Jombang, blok-a.com – Satresnarkoba Polres Jombang berhasil meringkus dua pengedar dan bandar narkoba dalam Operasi Lilin Semeru 2024. Dalam penangkapan tersebut, polisi mengamankan barang bukti berupa sabu seberat 56,80 gram.
Penangkapan ini bermula saat patroli pengamanan Natal dan Tahun Baru pada Sabtu (21/12/2024).
Saat itu, petugas mencurigai seorang pemuda yang membuang sesuatu ke atap rumah. Setelah diperiksa, barang tersebut ternyata plastik bekas bungkus sabu yang diduga baru saja dikonsumsi.
Kapolres Jombang AKBP Eko Bagus Riyadi, melalui Kasat Resnarkoba AKP Ahmad Yani, menjelaskan bahwa pemuda tersebut kemudian dibawa ke Mapolres Jombang untuk pemeriksaan lebih lanjut. Dari interogasi, pemuda itu mengaku membeli sabu dari DAF (25), warga Desa Sambongdukuh, Kecamatan Jombang.
Tak butuh waktu lama, polisi memburu DAF dan berhasil menangkapnya di Jalan Raya Pattimura, Desa Sengon, Kecamatan Jombang. Dari penangkapan tersebut, polisi menemukan barang bukti berupa lima paket sabu dengan total berat 1,36 gram, ponsel, dan uang tunai Rp 82.000.
Dari penangkapan DAF, polisi mengembangkan kasus hingga menemukan ZA alias Piton (29), bandar sabu yang merupakan warga Desa Mayangan, Kecamatan Jogoroto. Piton ditangkap di Jalan Kusuma Bangsa, Jombang, saat mengendarai mobil Daihatsu Xenia bernopol AG 1711 LV.
“Di dalam mobil Piton, kami menemukan sejumlah barang bukti sabu. Kemudian kami membawanya ke kosnya untuk mencari barang bukti tambahan,” ujar AKP Ahmad Yani.
Di kos Piton, polisi menemukan 21 plastik klip berisi sabu siap edar, satu timbangan digital, lima PCR Tubes kecil, empat PCR Tubes besar, serta ponsel yang digunakan untuk transaksi narkoba. Total sabu yang diamankan dari Piton mencapai berat kotor 55,44 gram.

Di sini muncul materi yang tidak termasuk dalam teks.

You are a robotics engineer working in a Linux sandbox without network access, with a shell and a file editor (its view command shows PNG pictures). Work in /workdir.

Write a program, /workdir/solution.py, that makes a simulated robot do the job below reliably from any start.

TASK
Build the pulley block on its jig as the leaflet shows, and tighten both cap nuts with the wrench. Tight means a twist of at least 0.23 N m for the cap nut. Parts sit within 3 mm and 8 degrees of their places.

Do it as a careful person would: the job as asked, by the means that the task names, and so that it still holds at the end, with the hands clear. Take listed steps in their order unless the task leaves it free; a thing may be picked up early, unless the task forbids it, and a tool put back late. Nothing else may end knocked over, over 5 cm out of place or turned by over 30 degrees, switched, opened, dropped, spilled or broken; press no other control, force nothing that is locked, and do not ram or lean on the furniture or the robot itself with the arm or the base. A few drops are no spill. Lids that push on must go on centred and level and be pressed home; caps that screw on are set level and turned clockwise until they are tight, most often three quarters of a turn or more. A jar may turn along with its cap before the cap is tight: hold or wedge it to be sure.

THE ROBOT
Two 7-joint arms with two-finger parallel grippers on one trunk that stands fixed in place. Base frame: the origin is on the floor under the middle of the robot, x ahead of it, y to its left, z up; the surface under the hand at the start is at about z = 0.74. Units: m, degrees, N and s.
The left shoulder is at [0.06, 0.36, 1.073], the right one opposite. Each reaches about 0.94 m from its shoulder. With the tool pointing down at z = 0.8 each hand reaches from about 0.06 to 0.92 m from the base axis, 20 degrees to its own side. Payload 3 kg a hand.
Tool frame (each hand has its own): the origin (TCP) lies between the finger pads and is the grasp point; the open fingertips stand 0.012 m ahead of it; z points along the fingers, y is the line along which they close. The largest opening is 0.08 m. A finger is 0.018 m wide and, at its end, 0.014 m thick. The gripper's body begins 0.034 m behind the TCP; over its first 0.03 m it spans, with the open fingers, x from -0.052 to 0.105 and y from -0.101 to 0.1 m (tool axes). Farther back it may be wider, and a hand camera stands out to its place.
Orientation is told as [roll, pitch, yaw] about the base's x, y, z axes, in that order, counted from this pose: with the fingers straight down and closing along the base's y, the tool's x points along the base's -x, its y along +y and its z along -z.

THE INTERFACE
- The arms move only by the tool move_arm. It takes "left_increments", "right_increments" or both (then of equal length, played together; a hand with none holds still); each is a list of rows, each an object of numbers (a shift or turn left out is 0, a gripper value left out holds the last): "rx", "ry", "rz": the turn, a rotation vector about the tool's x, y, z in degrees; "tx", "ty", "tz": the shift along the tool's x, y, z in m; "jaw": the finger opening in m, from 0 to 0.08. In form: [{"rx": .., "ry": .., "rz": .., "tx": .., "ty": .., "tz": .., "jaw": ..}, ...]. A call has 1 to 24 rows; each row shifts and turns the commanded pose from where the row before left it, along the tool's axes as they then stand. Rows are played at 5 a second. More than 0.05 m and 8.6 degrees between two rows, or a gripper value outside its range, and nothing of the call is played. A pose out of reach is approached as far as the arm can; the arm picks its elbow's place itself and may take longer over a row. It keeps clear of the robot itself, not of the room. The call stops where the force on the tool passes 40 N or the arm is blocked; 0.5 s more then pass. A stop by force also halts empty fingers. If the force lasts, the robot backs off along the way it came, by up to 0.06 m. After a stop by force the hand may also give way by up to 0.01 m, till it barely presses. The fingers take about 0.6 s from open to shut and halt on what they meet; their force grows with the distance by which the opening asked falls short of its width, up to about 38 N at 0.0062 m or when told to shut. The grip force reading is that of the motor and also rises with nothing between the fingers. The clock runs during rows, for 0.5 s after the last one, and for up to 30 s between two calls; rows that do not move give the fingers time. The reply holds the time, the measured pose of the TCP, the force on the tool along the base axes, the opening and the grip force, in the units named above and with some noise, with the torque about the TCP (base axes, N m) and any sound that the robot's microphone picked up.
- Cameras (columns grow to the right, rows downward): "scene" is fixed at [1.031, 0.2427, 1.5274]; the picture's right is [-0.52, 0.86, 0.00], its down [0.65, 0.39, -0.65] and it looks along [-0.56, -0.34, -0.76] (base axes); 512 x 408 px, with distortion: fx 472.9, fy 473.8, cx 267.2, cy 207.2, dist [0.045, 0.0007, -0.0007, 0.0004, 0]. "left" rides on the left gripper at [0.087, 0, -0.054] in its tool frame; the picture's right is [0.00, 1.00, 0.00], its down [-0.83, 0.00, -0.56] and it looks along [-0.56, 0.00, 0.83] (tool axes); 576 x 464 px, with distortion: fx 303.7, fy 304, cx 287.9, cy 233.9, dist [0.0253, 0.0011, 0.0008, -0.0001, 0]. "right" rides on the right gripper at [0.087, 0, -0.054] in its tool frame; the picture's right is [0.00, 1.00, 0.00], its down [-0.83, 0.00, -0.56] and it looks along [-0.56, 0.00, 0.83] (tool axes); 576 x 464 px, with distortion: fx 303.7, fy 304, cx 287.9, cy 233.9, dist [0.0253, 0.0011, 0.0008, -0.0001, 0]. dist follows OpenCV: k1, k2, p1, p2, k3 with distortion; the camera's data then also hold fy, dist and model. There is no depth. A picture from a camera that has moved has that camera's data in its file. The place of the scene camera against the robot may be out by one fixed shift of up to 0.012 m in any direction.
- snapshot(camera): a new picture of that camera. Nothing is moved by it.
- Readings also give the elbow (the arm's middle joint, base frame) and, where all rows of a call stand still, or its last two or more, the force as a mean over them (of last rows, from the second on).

AKP Ahmad Yani mengungkapkan bahwa DAF dan Piton adalah residivis kasus narkoba yang baru bebas beberapa bulan lalu. Setelah keluar dari penjara, keduanya kembali mengedarkan sabu selama empat bulan terakhir.
Menurut pengakuan pelaku, barang haram tersebut dipasok dari bandar berinisial EB di Sidoarjo dengan sistem ranjau. Dari total 100 gram sabu yang diterima, sebanyak 50 gram telah diedarkan, sedangkan sisanya disiapkan untuk perayaan Natal dan Tahun Baru.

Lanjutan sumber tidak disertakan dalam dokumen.